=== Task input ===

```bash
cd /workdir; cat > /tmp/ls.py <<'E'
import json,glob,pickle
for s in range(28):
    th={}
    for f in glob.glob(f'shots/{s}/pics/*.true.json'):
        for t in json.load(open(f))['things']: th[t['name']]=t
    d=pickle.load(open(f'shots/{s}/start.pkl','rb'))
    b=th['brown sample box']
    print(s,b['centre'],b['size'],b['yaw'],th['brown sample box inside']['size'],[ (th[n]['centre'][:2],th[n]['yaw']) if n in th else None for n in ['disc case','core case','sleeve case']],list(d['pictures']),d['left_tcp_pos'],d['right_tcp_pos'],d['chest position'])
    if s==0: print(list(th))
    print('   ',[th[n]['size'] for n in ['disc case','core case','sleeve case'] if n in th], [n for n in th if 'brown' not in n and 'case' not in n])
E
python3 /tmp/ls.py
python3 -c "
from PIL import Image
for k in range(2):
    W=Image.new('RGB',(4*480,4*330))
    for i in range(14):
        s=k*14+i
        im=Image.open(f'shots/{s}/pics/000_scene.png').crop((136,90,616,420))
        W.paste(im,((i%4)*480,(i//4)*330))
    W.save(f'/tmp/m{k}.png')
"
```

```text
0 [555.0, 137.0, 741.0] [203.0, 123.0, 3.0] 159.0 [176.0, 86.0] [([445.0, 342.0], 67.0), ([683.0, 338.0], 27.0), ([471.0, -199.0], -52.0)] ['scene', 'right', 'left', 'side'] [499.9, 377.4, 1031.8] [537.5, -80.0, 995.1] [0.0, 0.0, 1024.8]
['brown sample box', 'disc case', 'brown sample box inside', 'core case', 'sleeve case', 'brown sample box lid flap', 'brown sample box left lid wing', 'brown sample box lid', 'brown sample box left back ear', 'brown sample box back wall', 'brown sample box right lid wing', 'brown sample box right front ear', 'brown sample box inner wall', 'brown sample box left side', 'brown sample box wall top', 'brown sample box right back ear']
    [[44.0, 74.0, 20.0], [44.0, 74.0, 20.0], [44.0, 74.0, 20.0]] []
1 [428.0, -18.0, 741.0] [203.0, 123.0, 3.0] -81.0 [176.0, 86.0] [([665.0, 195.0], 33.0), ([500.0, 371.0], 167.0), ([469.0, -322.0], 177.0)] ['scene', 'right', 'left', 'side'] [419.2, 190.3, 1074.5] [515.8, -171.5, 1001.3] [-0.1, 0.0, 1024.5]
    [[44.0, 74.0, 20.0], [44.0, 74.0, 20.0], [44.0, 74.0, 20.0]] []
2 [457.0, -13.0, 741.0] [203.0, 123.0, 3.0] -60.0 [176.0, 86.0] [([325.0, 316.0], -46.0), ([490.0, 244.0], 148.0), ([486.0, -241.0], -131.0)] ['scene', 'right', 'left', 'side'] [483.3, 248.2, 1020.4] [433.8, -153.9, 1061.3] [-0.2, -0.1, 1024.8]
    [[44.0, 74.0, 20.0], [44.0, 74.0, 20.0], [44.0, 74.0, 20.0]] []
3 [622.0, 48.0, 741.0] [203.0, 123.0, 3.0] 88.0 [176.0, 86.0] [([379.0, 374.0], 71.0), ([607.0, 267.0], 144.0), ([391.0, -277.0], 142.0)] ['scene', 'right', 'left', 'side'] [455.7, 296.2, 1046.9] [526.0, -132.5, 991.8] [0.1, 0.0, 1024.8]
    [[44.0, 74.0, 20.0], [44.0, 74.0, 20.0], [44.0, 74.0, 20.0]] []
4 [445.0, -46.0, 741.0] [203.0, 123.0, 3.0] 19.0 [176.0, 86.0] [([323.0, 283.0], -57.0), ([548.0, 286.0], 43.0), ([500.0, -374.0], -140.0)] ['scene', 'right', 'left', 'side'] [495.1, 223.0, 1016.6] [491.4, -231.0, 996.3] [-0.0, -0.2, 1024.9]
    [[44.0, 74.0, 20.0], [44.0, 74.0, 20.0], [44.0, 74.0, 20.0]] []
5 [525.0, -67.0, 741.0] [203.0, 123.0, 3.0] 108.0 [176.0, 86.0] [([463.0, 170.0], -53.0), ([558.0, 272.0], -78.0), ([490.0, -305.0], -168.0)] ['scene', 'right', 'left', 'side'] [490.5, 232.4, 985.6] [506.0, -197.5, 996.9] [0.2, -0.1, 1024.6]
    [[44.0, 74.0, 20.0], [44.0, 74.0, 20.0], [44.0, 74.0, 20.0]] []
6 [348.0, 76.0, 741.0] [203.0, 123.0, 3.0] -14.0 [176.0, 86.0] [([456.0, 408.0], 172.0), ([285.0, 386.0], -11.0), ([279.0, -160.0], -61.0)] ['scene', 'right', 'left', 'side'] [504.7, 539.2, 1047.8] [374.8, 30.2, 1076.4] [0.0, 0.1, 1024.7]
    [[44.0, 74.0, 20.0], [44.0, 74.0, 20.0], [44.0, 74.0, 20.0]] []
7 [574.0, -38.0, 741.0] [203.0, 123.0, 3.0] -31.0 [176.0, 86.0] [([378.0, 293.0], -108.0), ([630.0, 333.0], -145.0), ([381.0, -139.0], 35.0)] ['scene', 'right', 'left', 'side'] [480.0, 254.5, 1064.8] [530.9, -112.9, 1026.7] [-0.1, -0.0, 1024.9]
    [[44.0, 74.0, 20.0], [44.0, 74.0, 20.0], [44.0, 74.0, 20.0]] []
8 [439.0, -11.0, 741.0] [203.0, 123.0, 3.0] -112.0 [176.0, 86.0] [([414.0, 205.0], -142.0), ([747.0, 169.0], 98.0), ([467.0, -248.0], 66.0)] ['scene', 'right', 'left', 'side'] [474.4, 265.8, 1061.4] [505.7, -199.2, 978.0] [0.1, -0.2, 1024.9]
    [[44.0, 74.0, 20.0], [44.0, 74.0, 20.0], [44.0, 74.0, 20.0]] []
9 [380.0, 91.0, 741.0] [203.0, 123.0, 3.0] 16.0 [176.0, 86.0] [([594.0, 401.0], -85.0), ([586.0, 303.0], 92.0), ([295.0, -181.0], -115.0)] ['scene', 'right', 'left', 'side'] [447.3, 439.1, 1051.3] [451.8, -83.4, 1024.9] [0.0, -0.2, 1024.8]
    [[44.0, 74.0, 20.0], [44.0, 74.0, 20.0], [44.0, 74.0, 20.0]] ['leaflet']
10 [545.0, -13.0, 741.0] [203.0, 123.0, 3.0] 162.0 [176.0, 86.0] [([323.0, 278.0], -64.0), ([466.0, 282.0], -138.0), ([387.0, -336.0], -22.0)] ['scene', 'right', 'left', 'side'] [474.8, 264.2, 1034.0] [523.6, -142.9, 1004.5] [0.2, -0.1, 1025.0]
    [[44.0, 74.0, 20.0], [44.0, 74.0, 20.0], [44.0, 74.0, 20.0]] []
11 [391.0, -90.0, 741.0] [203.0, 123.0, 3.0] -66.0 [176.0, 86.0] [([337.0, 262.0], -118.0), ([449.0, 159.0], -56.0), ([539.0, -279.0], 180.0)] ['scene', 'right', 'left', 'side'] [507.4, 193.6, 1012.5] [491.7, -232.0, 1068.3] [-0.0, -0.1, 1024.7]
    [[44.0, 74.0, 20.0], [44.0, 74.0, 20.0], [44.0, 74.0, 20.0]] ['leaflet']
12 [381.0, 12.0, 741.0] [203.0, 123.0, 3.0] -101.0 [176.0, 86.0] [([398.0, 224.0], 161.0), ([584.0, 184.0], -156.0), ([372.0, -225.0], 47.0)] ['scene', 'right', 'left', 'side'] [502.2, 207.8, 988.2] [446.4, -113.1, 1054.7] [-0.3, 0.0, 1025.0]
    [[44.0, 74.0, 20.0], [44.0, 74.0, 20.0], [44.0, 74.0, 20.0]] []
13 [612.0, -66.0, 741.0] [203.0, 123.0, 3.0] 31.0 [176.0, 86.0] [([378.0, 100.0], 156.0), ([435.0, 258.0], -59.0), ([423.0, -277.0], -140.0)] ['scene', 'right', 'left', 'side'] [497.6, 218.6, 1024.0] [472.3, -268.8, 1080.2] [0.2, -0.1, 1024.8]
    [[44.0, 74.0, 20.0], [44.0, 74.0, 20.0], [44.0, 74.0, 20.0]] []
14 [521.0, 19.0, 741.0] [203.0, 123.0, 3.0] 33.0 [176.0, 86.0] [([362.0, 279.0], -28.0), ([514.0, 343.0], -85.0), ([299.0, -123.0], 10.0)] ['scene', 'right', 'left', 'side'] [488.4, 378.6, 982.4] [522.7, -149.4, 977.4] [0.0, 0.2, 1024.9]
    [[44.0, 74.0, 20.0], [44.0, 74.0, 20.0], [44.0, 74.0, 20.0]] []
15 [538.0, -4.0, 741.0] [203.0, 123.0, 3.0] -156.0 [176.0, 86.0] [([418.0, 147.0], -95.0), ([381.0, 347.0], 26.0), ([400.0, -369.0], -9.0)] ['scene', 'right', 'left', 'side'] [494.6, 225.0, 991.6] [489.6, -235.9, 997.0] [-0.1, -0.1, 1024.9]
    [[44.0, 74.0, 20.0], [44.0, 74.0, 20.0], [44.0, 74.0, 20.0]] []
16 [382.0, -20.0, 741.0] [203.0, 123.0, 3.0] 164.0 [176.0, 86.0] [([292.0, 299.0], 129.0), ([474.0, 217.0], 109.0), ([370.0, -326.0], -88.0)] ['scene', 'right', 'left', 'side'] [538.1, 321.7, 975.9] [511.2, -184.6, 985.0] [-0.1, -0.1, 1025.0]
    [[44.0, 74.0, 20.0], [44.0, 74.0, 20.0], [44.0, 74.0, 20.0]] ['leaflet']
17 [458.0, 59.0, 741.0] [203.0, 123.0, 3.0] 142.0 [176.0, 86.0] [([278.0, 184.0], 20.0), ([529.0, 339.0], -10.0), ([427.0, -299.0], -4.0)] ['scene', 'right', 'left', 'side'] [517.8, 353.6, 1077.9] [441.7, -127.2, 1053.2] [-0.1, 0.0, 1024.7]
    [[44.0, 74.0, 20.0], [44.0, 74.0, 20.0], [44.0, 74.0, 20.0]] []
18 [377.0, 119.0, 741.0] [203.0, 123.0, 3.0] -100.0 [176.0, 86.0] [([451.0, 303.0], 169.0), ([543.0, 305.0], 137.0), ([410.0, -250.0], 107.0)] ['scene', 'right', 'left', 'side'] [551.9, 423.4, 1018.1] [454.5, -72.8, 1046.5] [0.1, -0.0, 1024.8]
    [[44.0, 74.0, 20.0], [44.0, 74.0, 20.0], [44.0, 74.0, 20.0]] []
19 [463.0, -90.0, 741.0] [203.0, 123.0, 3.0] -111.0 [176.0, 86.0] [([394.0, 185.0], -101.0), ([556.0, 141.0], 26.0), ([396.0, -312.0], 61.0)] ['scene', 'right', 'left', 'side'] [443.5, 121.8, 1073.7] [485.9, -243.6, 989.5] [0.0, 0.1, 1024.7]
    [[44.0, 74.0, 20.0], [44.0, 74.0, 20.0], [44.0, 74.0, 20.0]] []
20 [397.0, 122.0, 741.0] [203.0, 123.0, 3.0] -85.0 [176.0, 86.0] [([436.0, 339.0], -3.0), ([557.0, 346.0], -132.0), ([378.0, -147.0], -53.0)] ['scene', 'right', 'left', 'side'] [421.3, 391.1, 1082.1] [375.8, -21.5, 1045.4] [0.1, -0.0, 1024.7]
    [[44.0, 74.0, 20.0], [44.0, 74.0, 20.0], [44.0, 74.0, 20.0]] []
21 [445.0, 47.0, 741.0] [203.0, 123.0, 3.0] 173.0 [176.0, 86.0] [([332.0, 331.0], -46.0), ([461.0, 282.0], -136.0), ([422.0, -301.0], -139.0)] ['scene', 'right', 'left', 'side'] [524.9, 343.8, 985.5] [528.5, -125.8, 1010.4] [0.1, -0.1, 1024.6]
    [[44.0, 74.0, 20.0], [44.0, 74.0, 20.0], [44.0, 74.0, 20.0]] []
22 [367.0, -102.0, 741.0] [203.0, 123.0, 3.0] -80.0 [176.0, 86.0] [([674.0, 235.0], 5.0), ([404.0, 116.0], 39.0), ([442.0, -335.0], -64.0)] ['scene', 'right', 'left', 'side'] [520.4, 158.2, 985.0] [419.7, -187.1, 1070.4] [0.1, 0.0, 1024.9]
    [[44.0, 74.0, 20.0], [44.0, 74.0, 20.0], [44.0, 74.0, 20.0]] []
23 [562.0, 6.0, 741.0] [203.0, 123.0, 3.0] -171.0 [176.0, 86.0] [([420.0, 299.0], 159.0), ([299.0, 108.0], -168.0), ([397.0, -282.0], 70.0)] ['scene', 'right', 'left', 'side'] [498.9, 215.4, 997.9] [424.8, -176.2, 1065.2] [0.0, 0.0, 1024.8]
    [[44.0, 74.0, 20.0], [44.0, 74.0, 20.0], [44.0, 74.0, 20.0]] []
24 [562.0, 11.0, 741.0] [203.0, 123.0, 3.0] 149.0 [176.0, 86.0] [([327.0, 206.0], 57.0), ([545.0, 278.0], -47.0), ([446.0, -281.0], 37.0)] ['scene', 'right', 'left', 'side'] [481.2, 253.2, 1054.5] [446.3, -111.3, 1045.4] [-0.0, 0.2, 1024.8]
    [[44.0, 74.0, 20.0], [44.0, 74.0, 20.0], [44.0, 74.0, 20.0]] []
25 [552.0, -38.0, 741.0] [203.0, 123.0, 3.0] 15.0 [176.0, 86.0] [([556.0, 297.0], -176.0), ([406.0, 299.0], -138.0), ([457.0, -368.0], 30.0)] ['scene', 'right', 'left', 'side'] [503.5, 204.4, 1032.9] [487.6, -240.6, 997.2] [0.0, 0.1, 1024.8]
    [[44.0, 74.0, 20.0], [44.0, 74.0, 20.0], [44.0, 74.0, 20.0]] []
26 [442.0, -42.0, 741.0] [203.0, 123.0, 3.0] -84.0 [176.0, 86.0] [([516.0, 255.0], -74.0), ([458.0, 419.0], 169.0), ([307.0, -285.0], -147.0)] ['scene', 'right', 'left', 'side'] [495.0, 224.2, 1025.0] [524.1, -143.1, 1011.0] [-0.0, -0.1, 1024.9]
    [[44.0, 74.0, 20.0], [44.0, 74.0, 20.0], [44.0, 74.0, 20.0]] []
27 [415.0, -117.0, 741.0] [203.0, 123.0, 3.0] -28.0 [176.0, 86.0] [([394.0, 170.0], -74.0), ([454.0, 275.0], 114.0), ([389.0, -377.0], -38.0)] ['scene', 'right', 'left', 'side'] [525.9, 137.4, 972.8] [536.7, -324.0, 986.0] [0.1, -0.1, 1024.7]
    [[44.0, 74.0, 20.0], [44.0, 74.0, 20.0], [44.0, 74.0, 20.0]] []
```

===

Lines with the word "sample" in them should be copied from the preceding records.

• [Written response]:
    b=th['brown sample box']
    print(s,b['centre'],b['size'],b['yaw'],th['brown sample box inside']['size'],[ (th[n]['centre'][:2],th[n]['yaw']) if n in th else None for n in ['disc case','core case','sleeve case']],list(d['pictures']),d['left_tcp_pos'],d['right_tcp_pos'],d['chest position'])
['brown sample box', 'disc case', 'brown sample box inside', 'core case', 'sleeve case', 'brown sample box lid flap', 'brown sample box left lid wing', 'brown sample box lid', 'brown sample box left back ear', 'brown sample box back wall', 'brown sample box right lid wing', 'brown sample box right front ear', 'brown sample box inner wall', 'brown sample box left side', 'brown sample box wall top', 'brown sample box right back ear']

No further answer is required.